さて、このコリオリの力は実際にどのように働くのでしょう?
まず、お風呂の水のような水の流れを考えます。われわれの住んでいる、北半球ではコリオリの力は進行方向の右側に働きます。中心へ向かってる水の流れは右へ右へと引っ張られるので中心から右方向へずれていきます。右方向へずれた水の流れがまた、中心へと引っ張られます。この繰り返しで、左回りの渦ができます。ですから、最初、水が真っ直ぐ進んでいって排水溝などに流れていても右へ右へと引っ張られるので、次第に水の流れが中心から右方向にずれて中心へ向かうため左回りの渦が出来上がります。このようにして、お風呂の水を抜くときには左回りの渦ができます。
次に空気を考えましょう。例えば、台風の場合、これも水の場合と同じで、気圧の低い中心へ向かっていくので、風の向きは右へそれ、結局、左回りの渦が出来上がります。低気圧も同じように左回りです。逆に高気圧の場合は気圧の高い中心から噴出します。噴出した風は右方向へ引っ張らますので、次第に右にそれて噴出します。そこで、右回りの外向きの風が吹きます。

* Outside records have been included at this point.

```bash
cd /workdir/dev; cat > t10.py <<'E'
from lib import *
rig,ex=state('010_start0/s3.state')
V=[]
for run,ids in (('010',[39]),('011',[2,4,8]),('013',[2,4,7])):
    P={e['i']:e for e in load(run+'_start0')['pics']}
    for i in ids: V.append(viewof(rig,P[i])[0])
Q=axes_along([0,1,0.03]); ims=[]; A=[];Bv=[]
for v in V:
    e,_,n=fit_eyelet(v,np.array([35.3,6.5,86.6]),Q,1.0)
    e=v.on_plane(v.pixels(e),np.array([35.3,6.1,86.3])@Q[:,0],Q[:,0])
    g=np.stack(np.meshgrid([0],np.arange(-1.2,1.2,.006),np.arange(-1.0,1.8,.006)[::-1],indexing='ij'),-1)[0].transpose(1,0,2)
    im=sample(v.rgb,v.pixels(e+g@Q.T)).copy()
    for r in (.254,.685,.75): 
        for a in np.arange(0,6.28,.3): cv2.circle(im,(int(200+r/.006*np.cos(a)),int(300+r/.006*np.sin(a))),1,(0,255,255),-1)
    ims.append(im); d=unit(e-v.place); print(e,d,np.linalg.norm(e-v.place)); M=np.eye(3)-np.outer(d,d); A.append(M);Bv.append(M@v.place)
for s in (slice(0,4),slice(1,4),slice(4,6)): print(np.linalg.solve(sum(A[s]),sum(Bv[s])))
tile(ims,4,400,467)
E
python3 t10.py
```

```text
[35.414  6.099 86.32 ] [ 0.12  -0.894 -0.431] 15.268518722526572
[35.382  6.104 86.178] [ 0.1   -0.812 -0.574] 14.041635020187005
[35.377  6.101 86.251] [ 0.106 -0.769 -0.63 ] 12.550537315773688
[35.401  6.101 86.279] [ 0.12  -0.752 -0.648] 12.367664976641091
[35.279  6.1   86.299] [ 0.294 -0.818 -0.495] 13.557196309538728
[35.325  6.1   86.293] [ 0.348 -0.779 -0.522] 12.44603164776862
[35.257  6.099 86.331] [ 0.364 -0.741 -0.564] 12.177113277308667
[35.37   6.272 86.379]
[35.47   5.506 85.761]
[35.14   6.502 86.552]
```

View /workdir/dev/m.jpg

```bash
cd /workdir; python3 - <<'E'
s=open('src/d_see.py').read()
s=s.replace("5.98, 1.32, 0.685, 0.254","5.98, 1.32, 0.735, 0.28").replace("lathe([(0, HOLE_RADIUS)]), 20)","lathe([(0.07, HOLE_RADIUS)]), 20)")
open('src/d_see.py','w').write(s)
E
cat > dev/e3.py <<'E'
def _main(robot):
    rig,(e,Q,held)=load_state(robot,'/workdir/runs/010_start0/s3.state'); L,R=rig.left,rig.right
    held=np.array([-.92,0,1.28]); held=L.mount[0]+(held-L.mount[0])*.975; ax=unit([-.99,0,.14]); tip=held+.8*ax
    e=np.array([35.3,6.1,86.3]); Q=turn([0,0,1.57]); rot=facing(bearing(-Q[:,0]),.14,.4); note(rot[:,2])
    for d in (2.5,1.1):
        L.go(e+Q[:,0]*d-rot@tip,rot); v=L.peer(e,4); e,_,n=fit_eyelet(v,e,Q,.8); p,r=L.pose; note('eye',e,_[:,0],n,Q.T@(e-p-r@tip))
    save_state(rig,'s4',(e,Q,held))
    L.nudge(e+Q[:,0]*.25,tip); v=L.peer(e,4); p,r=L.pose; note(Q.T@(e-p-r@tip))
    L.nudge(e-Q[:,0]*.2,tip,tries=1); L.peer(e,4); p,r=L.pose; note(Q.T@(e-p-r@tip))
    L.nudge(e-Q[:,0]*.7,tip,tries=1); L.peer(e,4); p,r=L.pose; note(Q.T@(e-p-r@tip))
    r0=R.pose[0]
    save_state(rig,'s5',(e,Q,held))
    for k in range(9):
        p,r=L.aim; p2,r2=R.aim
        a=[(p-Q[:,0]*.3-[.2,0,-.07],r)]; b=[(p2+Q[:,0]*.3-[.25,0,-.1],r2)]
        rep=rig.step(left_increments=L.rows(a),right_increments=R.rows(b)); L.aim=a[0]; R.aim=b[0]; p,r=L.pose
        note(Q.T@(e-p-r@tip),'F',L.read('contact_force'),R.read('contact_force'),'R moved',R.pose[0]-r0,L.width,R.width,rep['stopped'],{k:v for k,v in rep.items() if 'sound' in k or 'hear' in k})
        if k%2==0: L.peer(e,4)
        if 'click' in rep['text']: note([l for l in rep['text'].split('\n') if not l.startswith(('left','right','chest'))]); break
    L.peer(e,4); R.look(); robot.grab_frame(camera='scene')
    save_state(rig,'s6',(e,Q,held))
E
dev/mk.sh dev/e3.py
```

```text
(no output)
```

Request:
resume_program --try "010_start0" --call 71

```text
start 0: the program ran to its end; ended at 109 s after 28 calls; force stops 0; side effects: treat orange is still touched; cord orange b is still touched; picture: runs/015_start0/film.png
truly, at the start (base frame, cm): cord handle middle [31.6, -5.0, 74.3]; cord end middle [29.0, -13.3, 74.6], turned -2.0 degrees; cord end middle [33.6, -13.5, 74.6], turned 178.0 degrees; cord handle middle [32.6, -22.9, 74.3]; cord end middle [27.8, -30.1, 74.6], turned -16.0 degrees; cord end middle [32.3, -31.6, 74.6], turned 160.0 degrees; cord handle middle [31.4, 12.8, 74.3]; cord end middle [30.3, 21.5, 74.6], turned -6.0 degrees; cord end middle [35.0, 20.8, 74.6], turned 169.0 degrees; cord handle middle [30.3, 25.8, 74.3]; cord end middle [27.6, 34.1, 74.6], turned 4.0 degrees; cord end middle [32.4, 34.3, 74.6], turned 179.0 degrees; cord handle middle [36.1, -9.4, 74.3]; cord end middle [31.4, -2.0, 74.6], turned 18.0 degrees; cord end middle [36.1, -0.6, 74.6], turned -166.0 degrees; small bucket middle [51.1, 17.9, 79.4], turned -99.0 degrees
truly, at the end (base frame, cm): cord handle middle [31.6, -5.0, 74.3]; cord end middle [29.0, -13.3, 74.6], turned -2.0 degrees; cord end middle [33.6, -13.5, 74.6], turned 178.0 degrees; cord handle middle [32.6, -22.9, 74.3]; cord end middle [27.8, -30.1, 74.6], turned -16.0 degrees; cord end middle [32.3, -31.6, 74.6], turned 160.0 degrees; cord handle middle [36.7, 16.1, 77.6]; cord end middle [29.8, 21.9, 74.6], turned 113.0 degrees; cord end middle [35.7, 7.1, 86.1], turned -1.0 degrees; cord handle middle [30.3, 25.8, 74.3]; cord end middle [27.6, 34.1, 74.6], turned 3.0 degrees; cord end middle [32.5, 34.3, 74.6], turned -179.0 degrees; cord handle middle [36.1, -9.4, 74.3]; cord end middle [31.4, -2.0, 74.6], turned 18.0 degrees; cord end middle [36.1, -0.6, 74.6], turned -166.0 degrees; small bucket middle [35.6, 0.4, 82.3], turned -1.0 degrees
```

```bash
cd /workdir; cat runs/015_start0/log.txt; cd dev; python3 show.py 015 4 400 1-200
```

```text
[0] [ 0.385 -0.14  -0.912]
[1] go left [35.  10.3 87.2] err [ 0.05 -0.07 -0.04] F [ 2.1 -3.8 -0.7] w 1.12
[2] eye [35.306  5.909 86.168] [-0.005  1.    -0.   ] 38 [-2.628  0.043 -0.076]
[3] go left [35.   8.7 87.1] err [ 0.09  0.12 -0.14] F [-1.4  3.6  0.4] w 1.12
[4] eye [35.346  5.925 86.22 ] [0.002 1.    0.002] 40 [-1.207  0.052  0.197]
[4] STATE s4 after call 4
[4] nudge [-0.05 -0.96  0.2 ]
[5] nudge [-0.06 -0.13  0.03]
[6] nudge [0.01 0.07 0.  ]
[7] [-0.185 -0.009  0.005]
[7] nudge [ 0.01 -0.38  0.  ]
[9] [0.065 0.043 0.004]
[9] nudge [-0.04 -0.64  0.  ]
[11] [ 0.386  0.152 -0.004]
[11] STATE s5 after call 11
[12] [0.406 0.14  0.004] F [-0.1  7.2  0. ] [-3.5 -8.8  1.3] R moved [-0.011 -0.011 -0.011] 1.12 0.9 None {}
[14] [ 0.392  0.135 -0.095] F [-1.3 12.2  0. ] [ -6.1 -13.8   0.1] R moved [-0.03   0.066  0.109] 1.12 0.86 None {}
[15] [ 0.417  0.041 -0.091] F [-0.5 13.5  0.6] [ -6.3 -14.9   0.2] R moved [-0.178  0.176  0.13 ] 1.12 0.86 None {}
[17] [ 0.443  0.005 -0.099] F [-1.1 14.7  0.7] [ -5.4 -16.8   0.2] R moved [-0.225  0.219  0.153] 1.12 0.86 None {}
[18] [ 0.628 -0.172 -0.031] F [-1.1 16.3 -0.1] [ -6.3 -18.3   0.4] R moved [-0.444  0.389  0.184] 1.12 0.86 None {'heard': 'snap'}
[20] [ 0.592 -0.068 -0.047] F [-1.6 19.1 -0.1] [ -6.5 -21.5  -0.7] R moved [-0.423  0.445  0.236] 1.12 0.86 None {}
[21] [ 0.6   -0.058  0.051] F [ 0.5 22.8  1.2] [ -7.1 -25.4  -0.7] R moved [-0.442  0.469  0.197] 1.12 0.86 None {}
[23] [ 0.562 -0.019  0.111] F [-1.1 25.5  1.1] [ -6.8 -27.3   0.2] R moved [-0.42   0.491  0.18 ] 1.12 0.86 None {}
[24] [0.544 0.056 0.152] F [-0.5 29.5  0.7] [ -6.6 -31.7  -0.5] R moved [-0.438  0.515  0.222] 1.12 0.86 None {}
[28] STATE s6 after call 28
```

このように、自然界でできる渦はコリオリの力によるものです。ちなみに、コリオリの力は、物体の速度をV、地球の自転の角速度をω、地球の緯度をφとした場合に
2Vωsinφ
であらわされます。従って緯度φ=0の赤道ではコリオリの力は働かず、緯度が北半球と逆の南半球では逆向きの力が働きます。また、速度が速くなればなるほど、コリオリの力も強くなります。 このよぅに、地球の自転によるコリオリの力は地球の上を飛ぶあらゆる物に作用します。上で示した、低気圧や高気圧の回転方向もそうですが、低気圧や高気圧自身の運動にも影響を与えます(北半球では右のほうへ、南半球では左のほうへずれます。)。また、海流にも同じように影響を与えています。また、有名なフーコー振子の振動面が回転する というのも地球の自転によるコリオリの力を受けるためです。
では、実際にお風呂の水を抜くときの渦は左回りにできるでしょうか?
これは、左回りになるときも右回りになるときもあるのです。実際にはコリオリの力は「コリオリの力の実験方法は?」で書いているように非常に小さな力です。お風呂の水が抜けるときの渦の回転の力としては小さすぎるのです。では、どうして、渦ができるのでしょう?まず渦の回転の方向は最初に加わる力の向きによります。右回りの力が加われば、右回りの渦が、左回りの力が最初に加われば、左回りの渦ができます。最初に水が流れ出したときの状態によってしまうのです。しかし、渦ができたほうが渦ができないよりも流れがスムーズになります。これは、水が出るときに出口の先にある空気の逃げ場がなくなるため、水の流れに渦ができて中心部から空気が水と逆方向に流れ出たほうが、スムーズに水が流れ出るためです。